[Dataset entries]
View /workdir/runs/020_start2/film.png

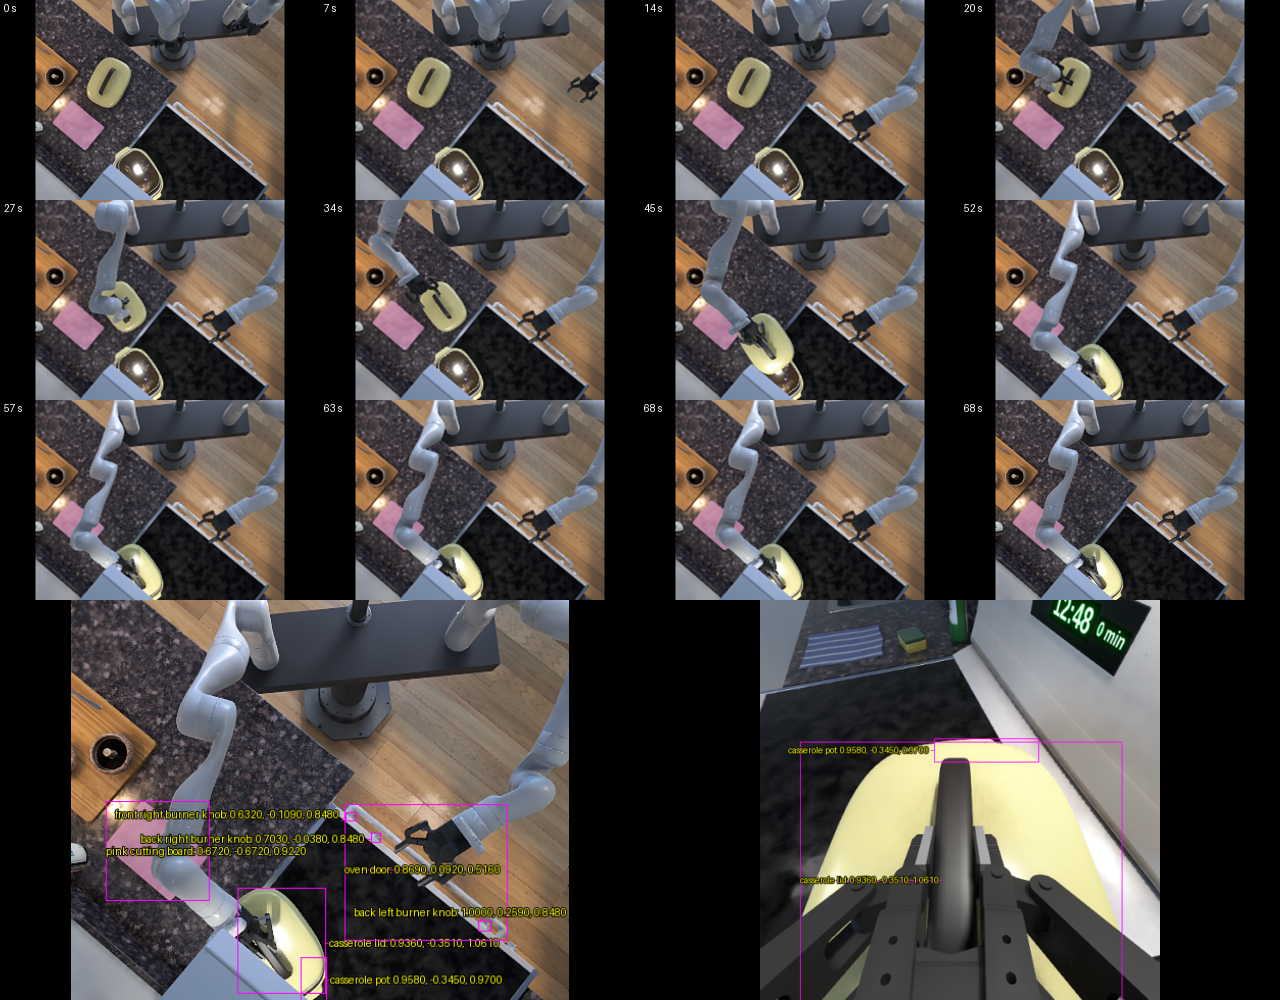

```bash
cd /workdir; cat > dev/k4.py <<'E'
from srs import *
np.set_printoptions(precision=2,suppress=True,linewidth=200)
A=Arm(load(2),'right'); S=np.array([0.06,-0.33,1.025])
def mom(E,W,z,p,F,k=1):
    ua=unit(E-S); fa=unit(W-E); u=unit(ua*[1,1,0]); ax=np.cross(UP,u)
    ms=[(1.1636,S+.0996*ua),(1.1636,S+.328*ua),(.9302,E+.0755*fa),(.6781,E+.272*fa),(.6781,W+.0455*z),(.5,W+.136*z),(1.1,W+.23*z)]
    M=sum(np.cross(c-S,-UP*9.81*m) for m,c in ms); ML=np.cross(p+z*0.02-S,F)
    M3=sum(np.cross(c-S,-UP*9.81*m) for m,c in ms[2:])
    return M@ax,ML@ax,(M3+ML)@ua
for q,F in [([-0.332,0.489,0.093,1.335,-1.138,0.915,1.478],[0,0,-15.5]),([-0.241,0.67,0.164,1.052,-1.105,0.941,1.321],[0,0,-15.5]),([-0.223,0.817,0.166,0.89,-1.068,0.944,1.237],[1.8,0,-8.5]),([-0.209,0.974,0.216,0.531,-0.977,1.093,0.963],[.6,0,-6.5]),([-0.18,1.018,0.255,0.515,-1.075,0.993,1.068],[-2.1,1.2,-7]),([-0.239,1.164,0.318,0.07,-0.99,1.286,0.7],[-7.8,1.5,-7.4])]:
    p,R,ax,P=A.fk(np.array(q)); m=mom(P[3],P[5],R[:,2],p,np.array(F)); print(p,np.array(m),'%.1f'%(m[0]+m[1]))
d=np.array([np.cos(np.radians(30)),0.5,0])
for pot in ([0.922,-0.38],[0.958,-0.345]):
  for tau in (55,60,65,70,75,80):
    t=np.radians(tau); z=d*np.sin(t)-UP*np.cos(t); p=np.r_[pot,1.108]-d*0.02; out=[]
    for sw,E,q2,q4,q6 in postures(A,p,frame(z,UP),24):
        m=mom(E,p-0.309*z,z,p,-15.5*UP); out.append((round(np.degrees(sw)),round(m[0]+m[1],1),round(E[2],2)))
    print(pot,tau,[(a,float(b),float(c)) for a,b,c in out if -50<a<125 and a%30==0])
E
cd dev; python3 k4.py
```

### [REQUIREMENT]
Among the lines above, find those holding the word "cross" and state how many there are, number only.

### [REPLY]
3